We observed a delay in the recovery of the FQI during the first year post-treatment, despite immediate increases in species richness, corresponding with concurrent declines in C_ave. FQI values two years after removal in this study were slightly lower than those calculated after Lonicera morrowii removal in Pennsylvania [35], likely due to the smaller plot size used in this study (4 m² vs. 5 m²). However, C_ave values in removal areas in 2017 were lower than comparable reference sites in the Central Till Plain (e.g., mature upland forest: C_ave = 3.3 [34]), indicating that initial honeysuckle removal treatments at these sites did not completely restore the quality of the understory community to that of a similar uninvaded habitat.

In addition to focusing on Amur honeysuckle, two features of this study set it apart from previous comparisons of the effectiveness of forestry mulching heads and cut-stump treatments for invasive shrub removal and impacts on understory community [12,16]. Namely, we did not apply any sort of follow-up treatment to control regrowth from stumps during the 21-month period following initial removal covered by this study and we specifically separated the effects of mulch deposition from physical effects of the two removal methods. We decided against follow-up foliar herbicide applications in order to inform how initial shrub control treatments would influence the vigor of regrowth and assess the necessity for follow-up treatments. Waiting until the second post-treatment growing season to apply follow-up treatments, typically foliar herbicide applications, is likely to require greater herbicide volumes and time investment due to an increase in the number of resprouting stumps that attain heights 0.5–1.37 m (Figure 3c) or even reach the sapling layer (>1.37 m). This increase in larger honeysuckle individuals corresponded with greater honeysuckle cover in the second year post-treatment, despite steep declines in the number of smaller honeysuckle seedlings. We observed increases in native plant cover and diversity despite invasive shrub cover rebounding quickly, which is consistent with other findings that follow-up treatments do not impact native community recovery in the short term [12].

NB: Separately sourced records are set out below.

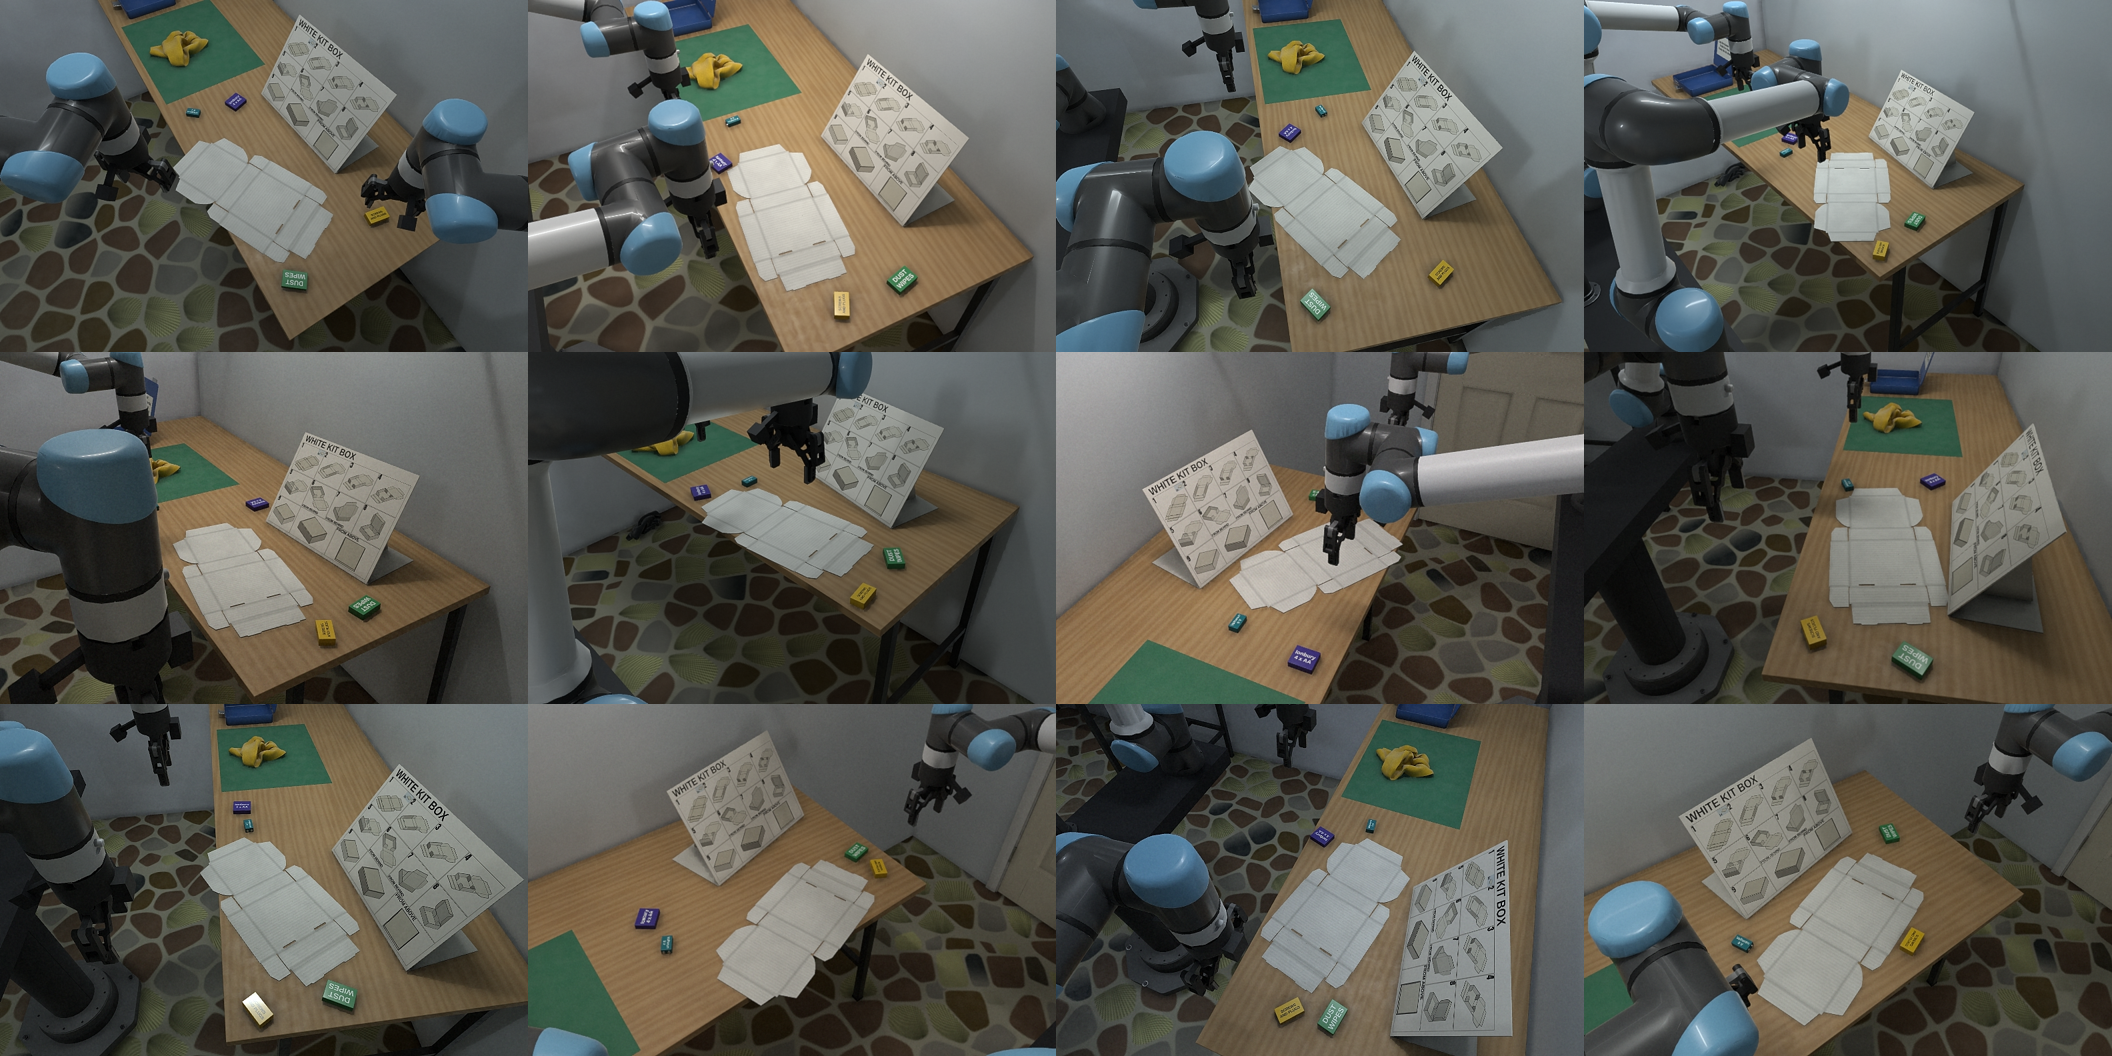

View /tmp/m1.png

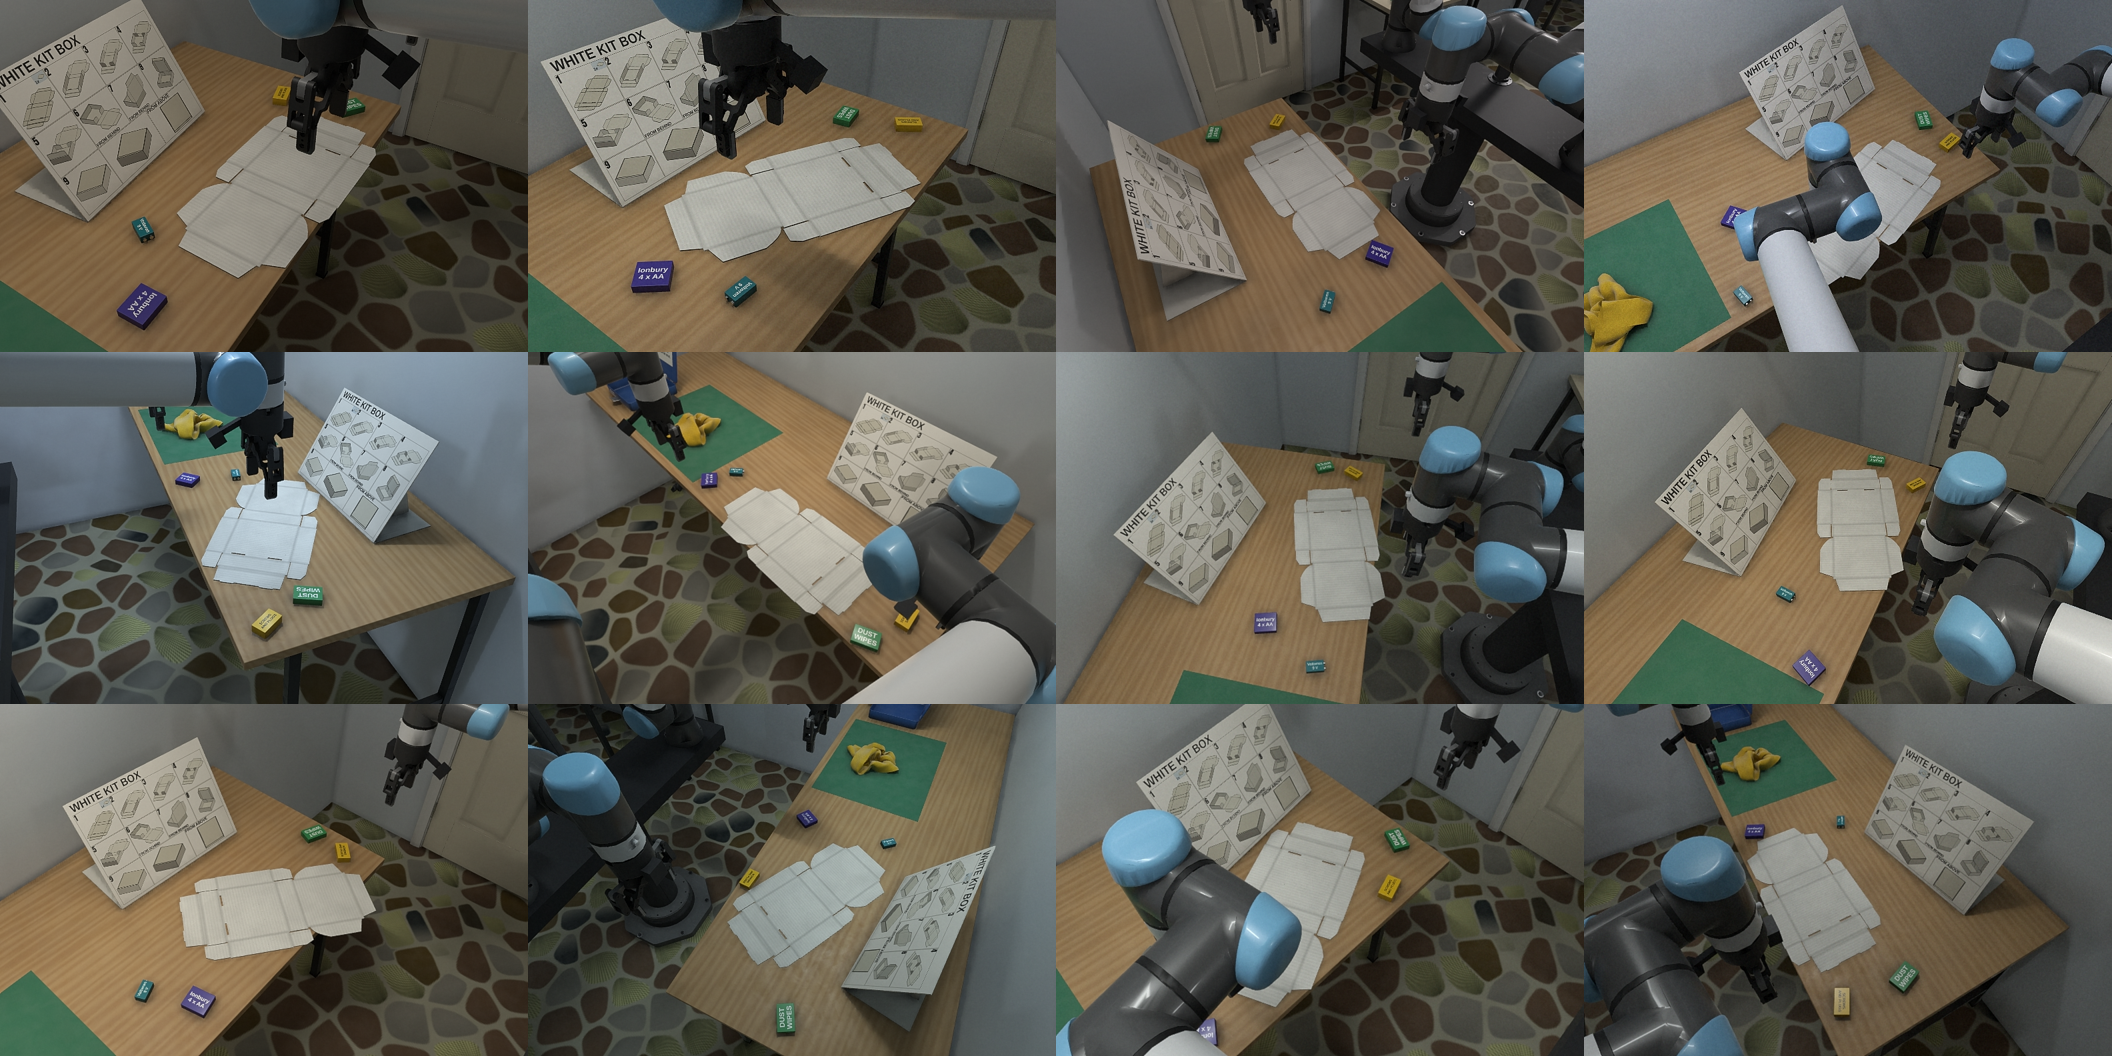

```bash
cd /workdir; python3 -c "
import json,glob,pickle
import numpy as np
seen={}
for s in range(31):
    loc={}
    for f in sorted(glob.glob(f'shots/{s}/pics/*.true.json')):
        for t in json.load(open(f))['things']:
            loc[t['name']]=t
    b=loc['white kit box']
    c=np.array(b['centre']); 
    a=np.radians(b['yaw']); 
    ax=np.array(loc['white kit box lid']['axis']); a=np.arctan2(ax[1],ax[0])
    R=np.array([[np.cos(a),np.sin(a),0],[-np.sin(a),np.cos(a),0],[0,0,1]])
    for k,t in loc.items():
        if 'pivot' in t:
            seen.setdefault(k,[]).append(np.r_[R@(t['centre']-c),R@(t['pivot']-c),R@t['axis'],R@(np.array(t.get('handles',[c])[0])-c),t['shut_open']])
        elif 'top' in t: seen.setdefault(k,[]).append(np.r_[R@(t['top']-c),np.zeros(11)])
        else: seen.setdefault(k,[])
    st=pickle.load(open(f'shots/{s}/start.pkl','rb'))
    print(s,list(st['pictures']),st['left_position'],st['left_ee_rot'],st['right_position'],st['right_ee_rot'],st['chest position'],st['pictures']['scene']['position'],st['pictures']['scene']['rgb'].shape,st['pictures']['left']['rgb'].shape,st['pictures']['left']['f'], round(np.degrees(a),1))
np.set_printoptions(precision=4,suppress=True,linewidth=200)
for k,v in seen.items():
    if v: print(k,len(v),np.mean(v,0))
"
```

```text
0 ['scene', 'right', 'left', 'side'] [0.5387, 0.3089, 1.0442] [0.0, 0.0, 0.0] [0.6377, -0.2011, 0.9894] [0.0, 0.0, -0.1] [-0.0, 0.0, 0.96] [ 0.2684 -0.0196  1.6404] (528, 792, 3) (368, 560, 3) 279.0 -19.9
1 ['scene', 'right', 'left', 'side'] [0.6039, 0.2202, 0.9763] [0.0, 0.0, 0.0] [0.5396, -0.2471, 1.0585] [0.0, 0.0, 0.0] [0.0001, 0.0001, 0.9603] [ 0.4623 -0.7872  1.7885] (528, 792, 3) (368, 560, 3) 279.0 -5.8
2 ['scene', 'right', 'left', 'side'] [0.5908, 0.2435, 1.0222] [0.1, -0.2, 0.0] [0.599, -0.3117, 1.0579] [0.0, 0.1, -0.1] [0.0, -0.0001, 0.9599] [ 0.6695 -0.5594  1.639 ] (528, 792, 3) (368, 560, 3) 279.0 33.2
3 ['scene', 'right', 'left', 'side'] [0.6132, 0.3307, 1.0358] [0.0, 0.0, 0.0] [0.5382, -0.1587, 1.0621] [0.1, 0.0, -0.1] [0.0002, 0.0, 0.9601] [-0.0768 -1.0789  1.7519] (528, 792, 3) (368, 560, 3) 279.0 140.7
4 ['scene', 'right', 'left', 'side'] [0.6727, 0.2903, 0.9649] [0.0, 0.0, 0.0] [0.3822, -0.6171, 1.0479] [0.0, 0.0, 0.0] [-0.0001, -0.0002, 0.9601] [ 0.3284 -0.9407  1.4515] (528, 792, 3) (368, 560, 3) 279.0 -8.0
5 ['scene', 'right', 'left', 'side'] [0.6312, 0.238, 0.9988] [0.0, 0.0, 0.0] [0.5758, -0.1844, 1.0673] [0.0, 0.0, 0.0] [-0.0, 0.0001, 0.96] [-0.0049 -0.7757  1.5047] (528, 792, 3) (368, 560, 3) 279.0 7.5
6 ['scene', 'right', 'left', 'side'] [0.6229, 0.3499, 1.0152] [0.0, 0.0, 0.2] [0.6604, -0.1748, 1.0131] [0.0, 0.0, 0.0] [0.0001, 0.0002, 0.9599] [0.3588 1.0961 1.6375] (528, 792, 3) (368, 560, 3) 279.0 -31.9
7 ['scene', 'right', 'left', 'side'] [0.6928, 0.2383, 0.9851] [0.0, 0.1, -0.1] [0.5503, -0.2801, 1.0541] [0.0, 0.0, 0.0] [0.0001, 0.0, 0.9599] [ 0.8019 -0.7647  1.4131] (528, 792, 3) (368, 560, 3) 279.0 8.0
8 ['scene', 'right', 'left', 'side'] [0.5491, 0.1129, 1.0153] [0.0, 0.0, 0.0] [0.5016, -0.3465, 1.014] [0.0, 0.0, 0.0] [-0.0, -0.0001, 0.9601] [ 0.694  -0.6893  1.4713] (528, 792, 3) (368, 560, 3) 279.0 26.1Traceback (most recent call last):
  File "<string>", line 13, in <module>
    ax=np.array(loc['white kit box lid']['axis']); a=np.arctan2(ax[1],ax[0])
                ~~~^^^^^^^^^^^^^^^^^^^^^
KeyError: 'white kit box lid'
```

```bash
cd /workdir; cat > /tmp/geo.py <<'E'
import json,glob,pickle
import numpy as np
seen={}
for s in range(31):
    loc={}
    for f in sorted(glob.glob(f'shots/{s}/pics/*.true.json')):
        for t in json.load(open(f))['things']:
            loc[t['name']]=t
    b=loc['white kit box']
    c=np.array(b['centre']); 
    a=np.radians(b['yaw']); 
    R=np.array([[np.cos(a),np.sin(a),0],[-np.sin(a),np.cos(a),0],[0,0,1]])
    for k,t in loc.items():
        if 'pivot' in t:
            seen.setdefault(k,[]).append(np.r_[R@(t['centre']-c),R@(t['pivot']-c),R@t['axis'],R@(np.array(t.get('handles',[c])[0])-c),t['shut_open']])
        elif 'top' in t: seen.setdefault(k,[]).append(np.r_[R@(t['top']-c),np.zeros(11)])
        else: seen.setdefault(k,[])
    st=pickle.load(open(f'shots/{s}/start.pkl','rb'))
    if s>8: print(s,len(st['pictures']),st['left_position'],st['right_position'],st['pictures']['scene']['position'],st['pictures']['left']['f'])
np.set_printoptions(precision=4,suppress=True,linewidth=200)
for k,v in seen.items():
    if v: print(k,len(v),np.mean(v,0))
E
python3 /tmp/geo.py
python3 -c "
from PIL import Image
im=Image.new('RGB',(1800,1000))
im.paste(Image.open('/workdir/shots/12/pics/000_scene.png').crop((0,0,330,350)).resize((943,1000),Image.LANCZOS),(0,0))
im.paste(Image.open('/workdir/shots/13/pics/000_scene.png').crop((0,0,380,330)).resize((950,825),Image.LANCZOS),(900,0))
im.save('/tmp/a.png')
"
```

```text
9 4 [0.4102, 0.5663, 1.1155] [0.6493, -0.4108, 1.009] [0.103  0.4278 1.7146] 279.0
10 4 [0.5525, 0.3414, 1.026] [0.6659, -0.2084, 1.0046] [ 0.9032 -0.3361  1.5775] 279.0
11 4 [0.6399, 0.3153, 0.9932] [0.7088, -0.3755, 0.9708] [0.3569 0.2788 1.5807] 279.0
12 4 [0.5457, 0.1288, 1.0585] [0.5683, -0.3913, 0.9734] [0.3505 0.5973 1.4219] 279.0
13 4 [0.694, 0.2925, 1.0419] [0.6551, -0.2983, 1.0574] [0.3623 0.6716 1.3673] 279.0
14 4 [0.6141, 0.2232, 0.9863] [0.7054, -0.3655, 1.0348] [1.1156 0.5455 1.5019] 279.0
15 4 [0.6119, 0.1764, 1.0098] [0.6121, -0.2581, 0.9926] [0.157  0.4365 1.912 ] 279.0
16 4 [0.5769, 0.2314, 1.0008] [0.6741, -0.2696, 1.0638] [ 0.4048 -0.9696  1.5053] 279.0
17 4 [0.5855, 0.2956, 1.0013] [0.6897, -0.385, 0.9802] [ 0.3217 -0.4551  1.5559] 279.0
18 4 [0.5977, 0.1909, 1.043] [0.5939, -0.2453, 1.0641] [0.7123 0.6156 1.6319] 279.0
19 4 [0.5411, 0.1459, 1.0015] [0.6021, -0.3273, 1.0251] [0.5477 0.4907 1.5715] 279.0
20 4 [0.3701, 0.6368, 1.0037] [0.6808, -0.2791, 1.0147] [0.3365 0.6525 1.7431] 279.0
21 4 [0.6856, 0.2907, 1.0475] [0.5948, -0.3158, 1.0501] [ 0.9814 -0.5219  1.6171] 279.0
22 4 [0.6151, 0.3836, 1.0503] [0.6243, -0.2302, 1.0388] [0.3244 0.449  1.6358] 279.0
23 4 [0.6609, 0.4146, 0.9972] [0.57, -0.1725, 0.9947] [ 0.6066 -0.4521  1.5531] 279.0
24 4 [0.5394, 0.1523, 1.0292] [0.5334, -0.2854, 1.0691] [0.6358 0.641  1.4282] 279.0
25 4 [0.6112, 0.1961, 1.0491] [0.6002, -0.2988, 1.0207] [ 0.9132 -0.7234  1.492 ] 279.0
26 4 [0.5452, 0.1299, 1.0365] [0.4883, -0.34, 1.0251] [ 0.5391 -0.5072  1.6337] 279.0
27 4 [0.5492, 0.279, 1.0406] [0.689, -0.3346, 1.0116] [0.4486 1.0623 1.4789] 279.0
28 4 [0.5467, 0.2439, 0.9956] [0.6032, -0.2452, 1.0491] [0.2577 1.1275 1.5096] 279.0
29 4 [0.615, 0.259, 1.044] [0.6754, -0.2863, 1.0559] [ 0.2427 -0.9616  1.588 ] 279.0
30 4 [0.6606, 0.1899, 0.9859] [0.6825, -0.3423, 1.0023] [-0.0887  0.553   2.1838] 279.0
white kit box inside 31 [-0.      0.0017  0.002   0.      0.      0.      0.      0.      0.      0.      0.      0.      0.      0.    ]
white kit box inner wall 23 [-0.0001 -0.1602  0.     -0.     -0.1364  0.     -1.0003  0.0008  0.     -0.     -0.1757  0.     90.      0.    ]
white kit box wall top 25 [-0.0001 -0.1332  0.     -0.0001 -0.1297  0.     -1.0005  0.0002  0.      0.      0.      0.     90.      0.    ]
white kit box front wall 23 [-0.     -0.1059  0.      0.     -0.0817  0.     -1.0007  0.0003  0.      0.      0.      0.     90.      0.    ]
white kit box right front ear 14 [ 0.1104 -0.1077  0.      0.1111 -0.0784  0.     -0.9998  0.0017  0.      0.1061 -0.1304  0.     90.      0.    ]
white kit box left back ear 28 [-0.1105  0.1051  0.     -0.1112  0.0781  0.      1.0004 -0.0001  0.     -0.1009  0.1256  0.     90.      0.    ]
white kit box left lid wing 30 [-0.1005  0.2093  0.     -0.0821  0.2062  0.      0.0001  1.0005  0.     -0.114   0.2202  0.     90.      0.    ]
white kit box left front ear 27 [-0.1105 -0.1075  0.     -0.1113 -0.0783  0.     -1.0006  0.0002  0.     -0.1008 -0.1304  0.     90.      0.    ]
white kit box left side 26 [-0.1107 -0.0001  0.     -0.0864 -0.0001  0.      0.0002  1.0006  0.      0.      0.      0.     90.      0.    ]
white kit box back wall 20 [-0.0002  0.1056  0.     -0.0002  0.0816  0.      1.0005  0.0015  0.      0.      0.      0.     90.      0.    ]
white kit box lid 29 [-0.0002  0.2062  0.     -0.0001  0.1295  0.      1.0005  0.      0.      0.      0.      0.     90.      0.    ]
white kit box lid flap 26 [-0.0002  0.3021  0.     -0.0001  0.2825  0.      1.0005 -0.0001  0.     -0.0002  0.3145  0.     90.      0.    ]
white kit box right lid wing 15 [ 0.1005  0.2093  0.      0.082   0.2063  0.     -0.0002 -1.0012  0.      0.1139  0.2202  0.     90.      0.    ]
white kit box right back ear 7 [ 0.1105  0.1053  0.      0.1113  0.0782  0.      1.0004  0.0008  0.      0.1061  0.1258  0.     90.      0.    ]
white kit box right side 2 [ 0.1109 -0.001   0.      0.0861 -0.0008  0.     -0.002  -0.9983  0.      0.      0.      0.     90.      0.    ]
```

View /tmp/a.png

Mulch deposition had small effects on honeysuckle resprout height and soil temperature variability. While mulch deposition had no statistically significant effects on native plant community recovery in this study, there were consistent trends of mulch having effects counter to those of the mulching head removal method in isolation, which may be responsible for the similar responses observed between operational Cut^[−] and MH^[+] treatments (Table 4).

5. Conclusions

This study indicates that forestry mulching heads are a promising tool for expediting the removal of heavy shrub invasions from eastern hardwood forests and thereby restoring the native forest understory community. Native plant community responses were similar between the mulching head and cut-stump treatments and increases in Amur honeysuckle seedlings following mulching head treatment were largely temporary. Although the mulching head treatment was slightly less effective than the cut-stump method at preventing honeysuckle regrowth in this study, our results indicate that greater treatment depth with the mulching head can reduce post-treatment shrub volume. Furthermore, its ability to remove mature invasive shrubs rapidly over large areas may help to reduce recolonization from adjacent seed sources when used in a management context. This potential for reduced propagule pressure at the landscape scale, and possible implications for invasion dynamics, should be the subject of future research. Floristic quality indices showed a relatively weak response to any shrub removal technique in this study, suggesting that these communities are dominated by disturbance-tolerant species that may have relatively low conservation value. Therefore, removal of invasive woody plants is only one of a suite of approaches that managers may need to employ to restore many degraded hardwood forests.